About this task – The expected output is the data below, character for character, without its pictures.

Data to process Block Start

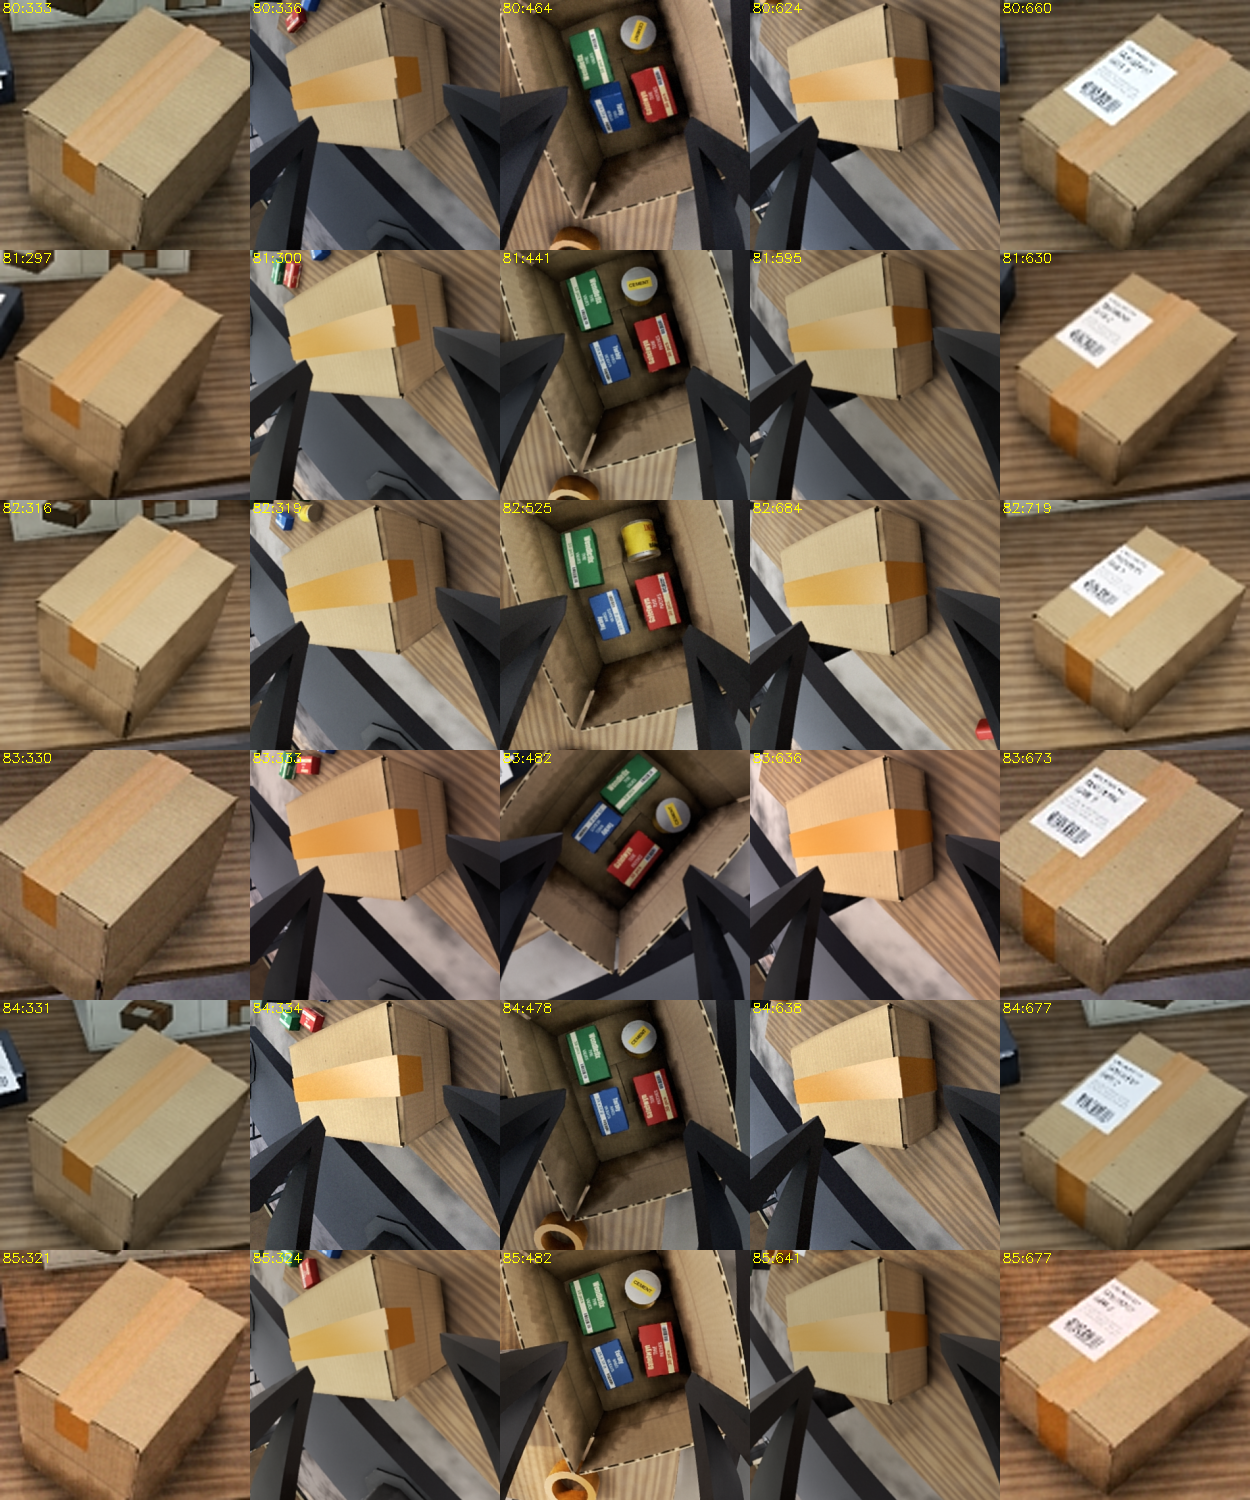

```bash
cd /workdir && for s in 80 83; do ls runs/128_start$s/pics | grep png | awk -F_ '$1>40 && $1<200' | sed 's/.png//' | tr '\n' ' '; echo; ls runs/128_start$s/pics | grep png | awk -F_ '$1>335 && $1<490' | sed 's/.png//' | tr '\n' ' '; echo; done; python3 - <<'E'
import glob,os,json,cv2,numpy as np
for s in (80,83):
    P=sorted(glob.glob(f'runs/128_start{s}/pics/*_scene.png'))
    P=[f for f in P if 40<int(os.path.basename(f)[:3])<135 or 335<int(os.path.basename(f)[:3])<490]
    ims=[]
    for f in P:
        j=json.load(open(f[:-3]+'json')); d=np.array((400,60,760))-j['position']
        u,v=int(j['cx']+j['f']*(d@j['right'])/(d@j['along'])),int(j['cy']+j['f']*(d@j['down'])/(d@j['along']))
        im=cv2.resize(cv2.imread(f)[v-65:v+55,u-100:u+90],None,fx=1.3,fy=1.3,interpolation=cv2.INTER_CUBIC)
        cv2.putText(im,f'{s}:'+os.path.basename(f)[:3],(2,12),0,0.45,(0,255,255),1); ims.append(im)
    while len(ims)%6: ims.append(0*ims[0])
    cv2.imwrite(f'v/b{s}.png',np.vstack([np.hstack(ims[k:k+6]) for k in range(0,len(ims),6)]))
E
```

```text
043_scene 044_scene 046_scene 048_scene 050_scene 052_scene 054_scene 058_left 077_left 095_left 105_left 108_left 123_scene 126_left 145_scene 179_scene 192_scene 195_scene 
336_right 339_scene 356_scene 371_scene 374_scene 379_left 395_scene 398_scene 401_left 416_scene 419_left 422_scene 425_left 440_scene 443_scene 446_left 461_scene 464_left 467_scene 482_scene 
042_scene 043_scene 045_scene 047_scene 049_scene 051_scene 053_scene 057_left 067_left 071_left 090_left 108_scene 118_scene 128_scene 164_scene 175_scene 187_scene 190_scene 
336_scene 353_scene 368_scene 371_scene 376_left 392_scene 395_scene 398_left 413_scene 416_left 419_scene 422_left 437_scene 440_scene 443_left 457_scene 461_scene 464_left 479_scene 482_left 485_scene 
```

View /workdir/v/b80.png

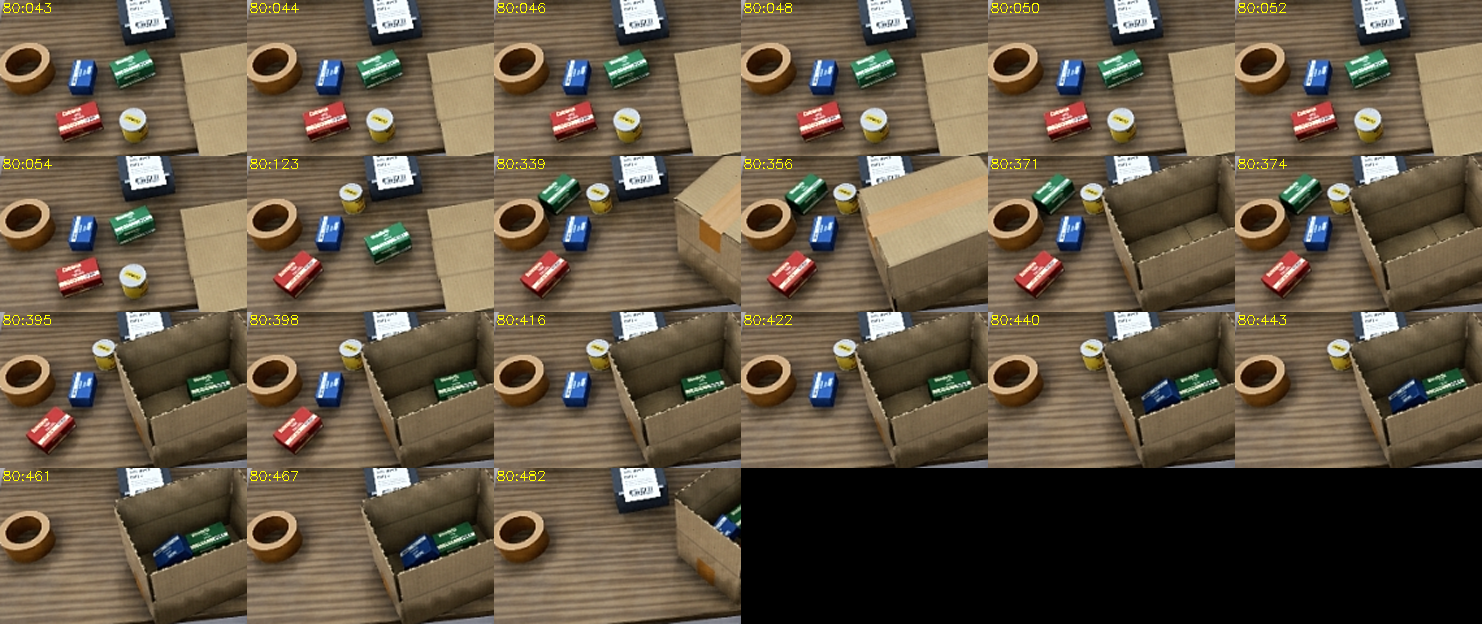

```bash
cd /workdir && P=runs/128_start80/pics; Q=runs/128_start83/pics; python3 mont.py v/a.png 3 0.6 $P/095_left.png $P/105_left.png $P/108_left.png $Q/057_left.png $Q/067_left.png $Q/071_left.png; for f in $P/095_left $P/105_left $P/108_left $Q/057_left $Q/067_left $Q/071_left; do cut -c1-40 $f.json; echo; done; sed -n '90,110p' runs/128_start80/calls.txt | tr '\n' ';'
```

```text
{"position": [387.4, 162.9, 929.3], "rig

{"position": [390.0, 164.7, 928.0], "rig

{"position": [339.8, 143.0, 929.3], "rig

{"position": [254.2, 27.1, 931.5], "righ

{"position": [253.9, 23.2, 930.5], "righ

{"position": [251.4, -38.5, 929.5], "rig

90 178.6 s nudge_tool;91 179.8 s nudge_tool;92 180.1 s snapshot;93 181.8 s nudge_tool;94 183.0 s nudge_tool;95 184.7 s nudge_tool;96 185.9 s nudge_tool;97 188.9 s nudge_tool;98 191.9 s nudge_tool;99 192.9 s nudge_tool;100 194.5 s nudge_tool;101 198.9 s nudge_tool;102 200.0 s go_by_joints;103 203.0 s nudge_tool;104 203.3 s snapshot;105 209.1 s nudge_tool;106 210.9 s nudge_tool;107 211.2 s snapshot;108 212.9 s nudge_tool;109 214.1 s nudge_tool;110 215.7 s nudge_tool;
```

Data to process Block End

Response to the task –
```bash
cd /workdir && for s in 80 83; do ls runs/128_start$s/pics | grep png | awk -F_ '$1>40 && $1<200' | sed 's/.png//' | tr '\n' ' '; echo; ls runs/128_start$s/pics | grep png | awk -F_ '$1>335 && $1<490' | sed 's/.png//' | tr '\n' ' '; echo; done; python3 - <<'E'
import glob,os,json,cv2,numpy as np
for s in (80,83):
    P=sorted(glob.glob(f'runs/128_start{s}/pics/*_scene.png'))
    P=[f for f in P if 40<int(os.path.basename(f)[:3])<135 or 335<int(os.path.basename(f)[:3])<490]
    ims=[]
    for f in P:
        j=json.load(open(f[:-3]+'json')); d=np.array((400,60,760))-j['position']
        u,v=int(j['cx']+j['f']*(d@j['right'])/(d@j['along'])),int(j['cy']+j['f']*(d@j['down'])/(d@j['along']))
        im=cv2.resize(cv2.imread(f)[v-65:v+55,u-100:u+90],None,fx=1.3,fy=1.3,interpolation=cv2.INTER_CUBIC)
        cv2.putText(im,f'{s}:'+os.path.basename(f)[:3],(2,12),0,0.45,(0,255,255),1); ims.append(im)
    while len(ims)%6: ims.append(0*ims[0])
    cv2.imwrite(f'v/b{s}.png',np.vstack([np.hstack(ims[k:k+6]) for k in range(0,len(ims),6)]))
E
```

```text
043_scene 044_scene 046_scene 048_scene 050_scene 052_scene 054_scene 058_left 077_left 095_left 105_left 108_left 123_scene 126_left 145_scene 179_scene 192_scene 195_scene 
336_right 339_scene 356_scene 371_scene 374_scene 379_left 395_scene 398_scene 401_left 416_scene 419_left 422_scene 425_left 440_scene 443_scene 446_left 461_scene 464_left 467_scene 482_scene 
042_scene 043_scene 045_scene 047_scene 049_scene 051_scene 053_scene 057_left 067_left 071_left 090_left 108_scene 118_scene 128_scene 164_scene 175_scene 187_scene 190_scene 
336_scene 353_scene 368_scene 371_scene 376_left 392_scene 395_scene 398_left 413_scene 416_left 419_scene 422_left 437_scene 440_scene 443_left 457_scene 461_scene 464_left 479_scene 482_left 485_scene 
```

View /workdir/v/b80.png


```bash
cd /workdir && P=runs/128_start80/pics; Q=runs/128_start83/pics; python3 mont.py v/a.png 3 0.6 $P/095_left.png $P/105_left.png $P/108_left.png $Q/057_left.png $Q/067_left.png $Q/071_left.png; for f in $P/095_left $P/105_left $P/108_left $Q/057_left $Q/067_left $Q/071_left; do cut -c1-40 $f.json; echo; done; sed -n '90,110p' runs/128_start80/calls.txt | tr '\n' ';'
```

```text
{"position": [387.4, 162.9, 929.3], "rig

{"position": [390.0, 164.7, 928.0], "rig

{"position": [339.8, 143.0, 929.3], "rig

{"position": [254.2, 27.1, 931.5], "righ

{"position": [253.9, 23.2, 930.5], "righ

{"position": [251.4, -38.5, 929.5], "rig

90 178.6 s nudge_tool;91 179.8 s nudge_tool;92 180.1 s snapshot;93 181.8 s nudge_tool;94 183.0 s nudge_tool;95 184.7 s nudge_tool;96 185.9 s nudge_tool;97 188.9 s nudge_tool;98 191.9 s nudge_tool;99 192.9 s nudge_tool;100 194.5 s nudge_tool;101 198.9 s nudge_tool;102 200.0 s go_by_joints;103 203.0 s nudge_tool;104 203.3 s snapshot;105 209.1 s nudge_tool;106 210.9 s nudge_tool;107 211.2 s snapshot;108 212.9 s nudge_tool;109 214.1 s nudge_tool;110 215.7 s nudge_tool;
```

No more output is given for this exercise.